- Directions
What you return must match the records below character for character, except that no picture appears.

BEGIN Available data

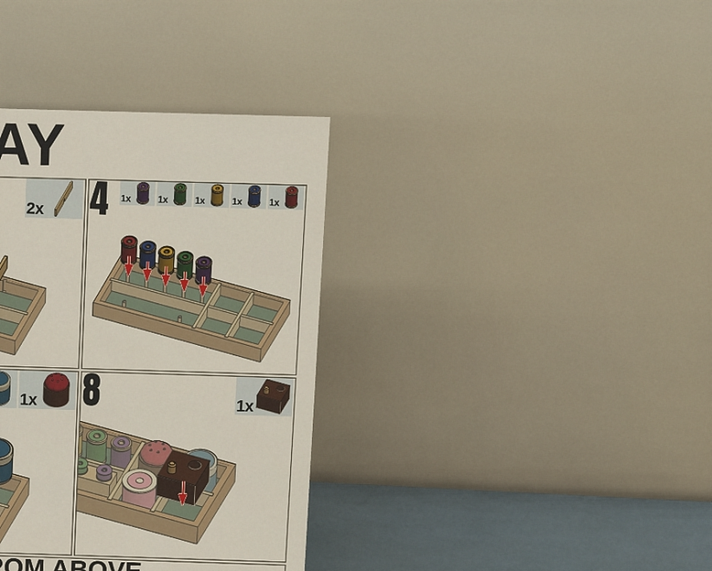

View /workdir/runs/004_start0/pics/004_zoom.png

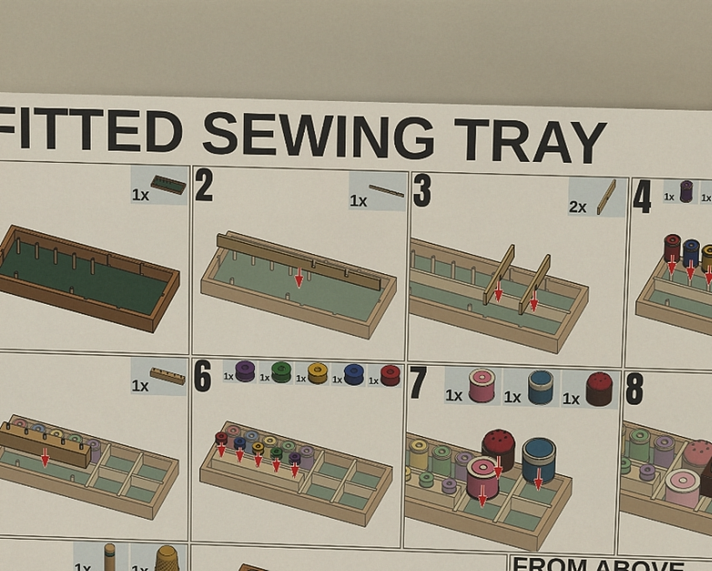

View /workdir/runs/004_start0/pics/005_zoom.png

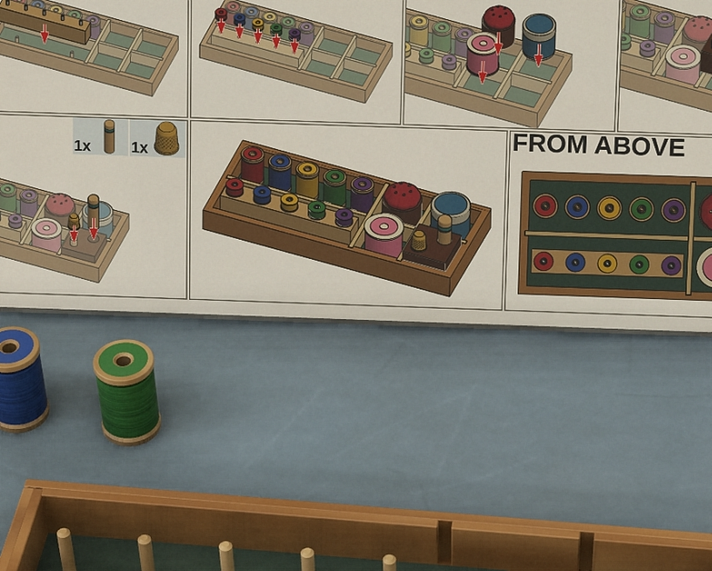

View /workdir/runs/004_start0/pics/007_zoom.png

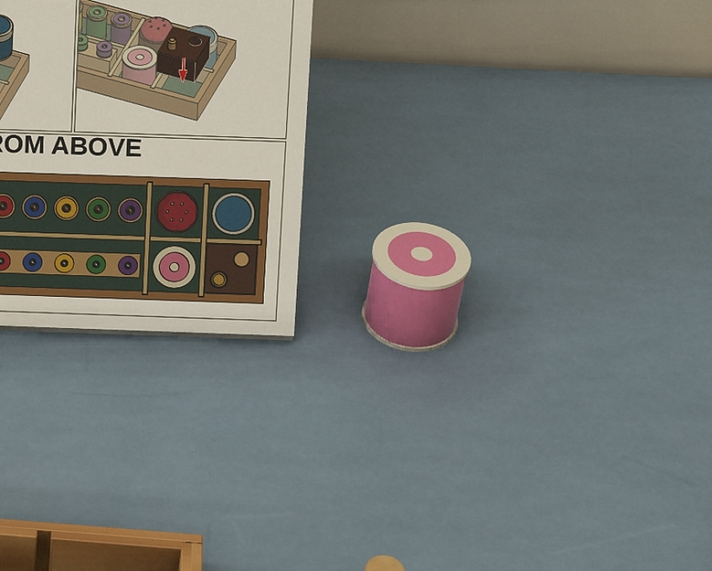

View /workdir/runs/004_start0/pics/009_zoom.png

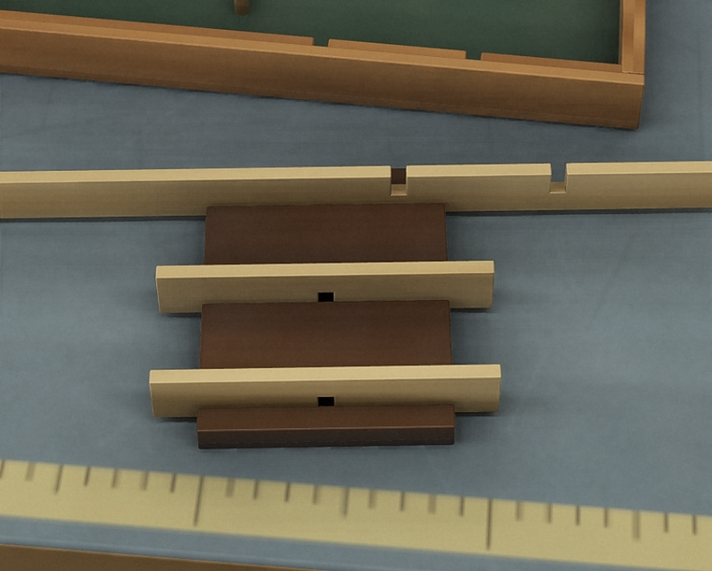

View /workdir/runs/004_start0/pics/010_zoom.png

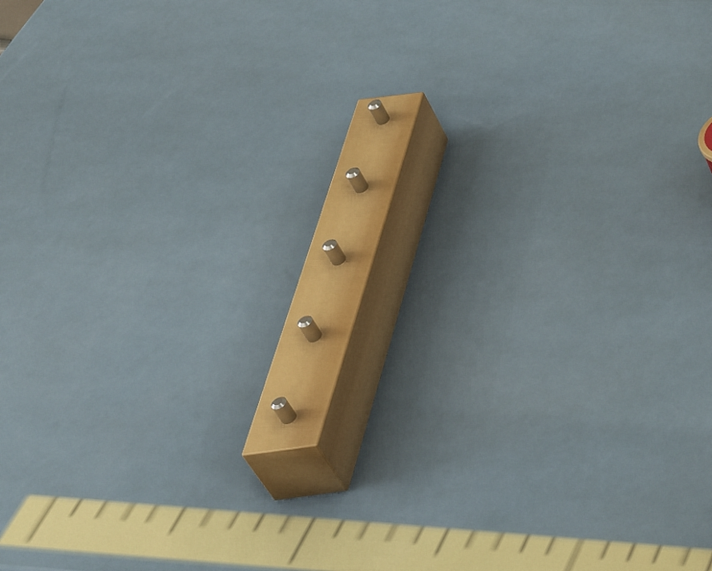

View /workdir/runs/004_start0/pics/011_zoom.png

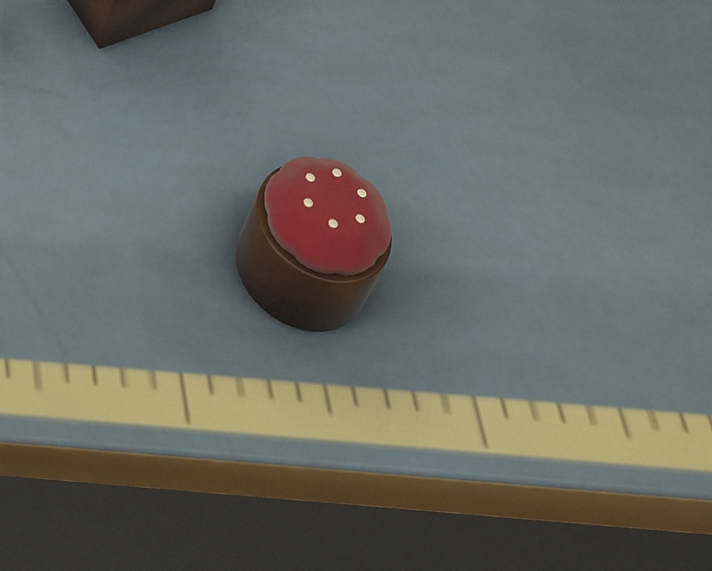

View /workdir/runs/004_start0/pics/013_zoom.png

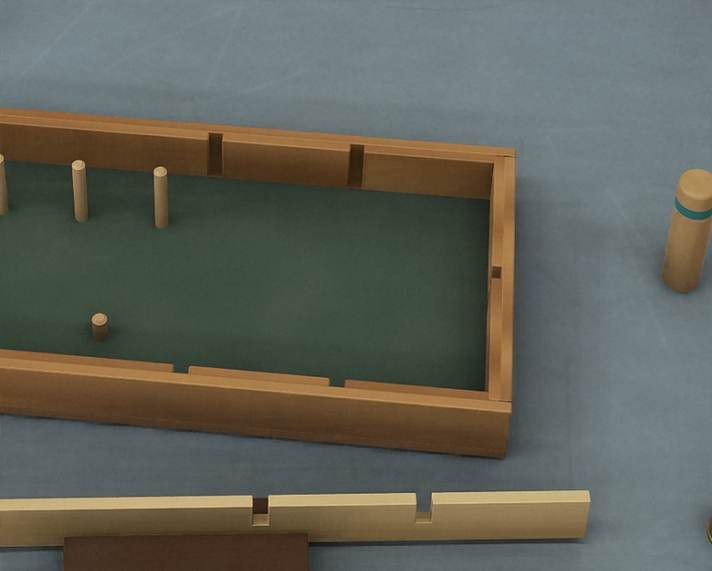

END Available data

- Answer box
View /workdir/runs/004_start0/pics/004_zoom.png


View /workdir/runs/004_start0/pics/005_zoom.png


View /workdir/runs/004_start0/pics/007_zoom.png


View /workdir/runs/004_start0/pics/009_zoom.png


View /workdir/runs/004_start0/pics/010_zoom.png


View /workdir/runs/004_start0/pics/011_zoom.png


View /workdir/runs/004_start0/pics/013_zoom.png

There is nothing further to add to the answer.